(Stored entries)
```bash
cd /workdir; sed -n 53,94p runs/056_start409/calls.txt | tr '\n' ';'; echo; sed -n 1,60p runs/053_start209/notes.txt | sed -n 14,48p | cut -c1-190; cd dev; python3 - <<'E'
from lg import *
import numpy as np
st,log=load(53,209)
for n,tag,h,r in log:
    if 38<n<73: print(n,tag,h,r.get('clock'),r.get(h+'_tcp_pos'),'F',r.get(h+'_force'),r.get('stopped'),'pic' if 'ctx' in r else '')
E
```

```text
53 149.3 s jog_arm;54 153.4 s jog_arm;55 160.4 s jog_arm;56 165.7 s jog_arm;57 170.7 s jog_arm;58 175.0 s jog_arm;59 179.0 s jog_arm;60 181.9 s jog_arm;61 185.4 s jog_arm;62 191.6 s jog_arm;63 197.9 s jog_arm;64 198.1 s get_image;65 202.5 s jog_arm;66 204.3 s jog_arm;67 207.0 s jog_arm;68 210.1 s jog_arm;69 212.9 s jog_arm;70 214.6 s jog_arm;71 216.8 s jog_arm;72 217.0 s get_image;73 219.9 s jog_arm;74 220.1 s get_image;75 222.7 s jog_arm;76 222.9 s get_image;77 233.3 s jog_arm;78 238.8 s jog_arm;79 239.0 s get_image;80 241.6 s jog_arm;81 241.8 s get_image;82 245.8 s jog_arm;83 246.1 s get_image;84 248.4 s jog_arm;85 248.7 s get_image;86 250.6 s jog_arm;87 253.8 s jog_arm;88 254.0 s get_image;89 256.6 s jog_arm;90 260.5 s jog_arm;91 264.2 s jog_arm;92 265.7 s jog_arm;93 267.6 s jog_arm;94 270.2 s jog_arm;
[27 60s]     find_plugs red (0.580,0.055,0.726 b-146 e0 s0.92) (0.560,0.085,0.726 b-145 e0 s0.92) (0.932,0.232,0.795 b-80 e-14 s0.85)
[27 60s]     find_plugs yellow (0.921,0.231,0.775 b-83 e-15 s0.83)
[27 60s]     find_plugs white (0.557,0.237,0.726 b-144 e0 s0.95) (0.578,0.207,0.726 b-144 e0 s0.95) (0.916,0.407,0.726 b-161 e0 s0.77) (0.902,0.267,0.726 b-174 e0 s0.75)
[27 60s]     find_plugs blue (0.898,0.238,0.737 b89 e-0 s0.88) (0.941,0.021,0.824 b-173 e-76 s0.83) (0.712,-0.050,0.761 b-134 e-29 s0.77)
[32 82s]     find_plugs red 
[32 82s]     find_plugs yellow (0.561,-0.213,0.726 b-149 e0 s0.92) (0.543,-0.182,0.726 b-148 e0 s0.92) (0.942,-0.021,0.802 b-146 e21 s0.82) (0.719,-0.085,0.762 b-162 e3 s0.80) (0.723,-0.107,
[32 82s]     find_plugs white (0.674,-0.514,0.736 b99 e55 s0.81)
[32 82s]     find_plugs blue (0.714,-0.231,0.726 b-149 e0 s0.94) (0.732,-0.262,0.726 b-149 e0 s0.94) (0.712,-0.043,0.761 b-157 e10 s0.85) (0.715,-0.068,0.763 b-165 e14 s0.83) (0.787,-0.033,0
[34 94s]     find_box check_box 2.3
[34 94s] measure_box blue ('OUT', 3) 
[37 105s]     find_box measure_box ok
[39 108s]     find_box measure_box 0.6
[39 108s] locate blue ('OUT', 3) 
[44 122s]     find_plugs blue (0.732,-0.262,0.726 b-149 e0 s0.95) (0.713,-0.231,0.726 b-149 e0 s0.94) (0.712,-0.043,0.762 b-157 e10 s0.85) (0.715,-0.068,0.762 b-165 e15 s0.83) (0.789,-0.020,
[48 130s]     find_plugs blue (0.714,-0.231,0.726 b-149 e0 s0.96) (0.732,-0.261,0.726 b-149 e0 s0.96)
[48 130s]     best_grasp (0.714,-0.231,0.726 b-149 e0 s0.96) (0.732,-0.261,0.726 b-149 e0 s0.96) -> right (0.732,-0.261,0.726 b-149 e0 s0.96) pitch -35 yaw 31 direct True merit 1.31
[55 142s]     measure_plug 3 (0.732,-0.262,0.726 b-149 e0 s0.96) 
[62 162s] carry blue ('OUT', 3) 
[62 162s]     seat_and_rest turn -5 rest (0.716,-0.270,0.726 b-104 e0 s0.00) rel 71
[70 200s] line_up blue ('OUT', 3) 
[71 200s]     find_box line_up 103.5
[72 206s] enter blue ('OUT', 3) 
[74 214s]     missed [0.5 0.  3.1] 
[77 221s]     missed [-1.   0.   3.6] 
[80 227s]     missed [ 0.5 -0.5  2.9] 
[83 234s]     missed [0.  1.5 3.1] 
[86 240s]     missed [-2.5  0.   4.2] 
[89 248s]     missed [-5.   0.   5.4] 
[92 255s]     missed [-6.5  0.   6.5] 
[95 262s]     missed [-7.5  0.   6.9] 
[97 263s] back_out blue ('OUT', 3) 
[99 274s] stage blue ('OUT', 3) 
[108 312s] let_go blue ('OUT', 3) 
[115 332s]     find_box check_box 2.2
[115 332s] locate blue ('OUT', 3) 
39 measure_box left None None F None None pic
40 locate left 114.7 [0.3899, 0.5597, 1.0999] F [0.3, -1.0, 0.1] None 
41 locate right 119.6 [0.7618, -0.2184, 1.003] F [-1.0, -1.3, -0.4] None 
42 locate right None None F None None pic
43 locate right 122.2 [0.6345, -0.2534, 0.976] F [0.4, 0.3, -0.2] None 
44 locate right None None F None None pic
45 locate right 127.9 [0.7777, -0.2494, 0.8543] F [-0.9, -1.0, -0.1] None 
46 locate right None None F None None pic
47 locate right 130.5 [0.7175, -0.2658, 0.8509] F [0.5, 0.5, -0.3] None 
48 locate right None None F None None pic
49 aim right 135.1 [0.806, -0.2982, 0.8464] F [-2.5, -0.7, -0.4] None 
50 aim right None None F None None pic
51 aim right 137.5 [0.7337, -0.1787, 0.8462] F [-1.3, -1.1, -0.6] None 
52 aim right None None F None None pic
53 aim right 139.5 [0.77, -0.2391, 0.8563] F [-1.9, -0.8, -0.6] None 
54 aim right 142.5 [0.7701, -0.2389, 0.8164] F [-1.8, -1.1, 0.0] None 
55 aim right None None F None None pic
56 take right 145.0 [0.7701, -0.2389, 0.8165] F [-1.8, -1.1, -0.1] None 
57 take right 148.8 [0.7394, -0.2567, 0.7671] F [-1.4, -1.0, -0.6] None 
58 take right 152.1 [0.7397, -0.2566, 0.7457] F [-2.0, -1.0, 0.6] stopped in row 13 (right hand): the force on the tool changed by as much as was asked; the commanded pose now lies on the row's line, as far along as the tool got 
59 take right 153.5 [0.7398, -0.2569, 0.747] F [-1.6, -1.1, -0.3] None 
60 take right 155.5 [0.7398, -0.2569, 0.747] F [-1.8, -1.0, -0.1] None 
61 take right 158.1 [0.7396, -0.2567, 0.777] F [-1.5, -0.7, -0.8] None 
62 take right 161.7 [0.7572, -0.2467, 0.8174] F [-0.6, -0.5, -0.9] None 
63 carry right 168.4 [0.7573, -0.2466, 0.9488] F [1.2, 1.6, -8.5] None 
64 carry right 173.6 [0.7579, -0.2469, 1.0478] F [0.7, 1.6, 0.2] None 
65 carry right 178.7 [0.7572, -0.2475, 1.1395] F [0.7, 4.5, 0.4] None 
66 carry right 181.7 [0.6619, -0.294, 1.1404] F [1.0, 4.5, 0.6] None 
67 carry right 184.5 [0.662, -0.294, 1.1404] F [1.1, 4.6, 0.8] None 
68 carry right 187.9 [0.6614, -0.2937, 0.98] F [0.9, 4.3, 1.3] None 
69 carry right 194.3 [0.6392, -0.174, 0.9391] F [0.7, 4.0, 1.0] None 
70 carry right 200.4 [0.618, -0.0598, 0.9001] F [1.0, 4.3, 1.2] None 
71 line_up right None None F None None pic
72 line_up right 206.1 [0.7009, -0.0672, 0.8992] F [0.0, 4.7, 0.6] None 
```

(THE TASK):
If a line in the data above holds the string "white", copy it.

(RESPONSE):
[27 60s]     find_plugs white (0.557,0.237,0.726 b-144 e0 s0.95) (0.578,0.207,0.726 b-144 e0 s0.95) (0.916,0.407,0.726 b-161 e0 s0.77) (0.902,0.267,0.726 b-174 e0 s0.75)
[32 82s]     find_plugs white (0.674,-0.514,0.736 b99 e55 s0.81)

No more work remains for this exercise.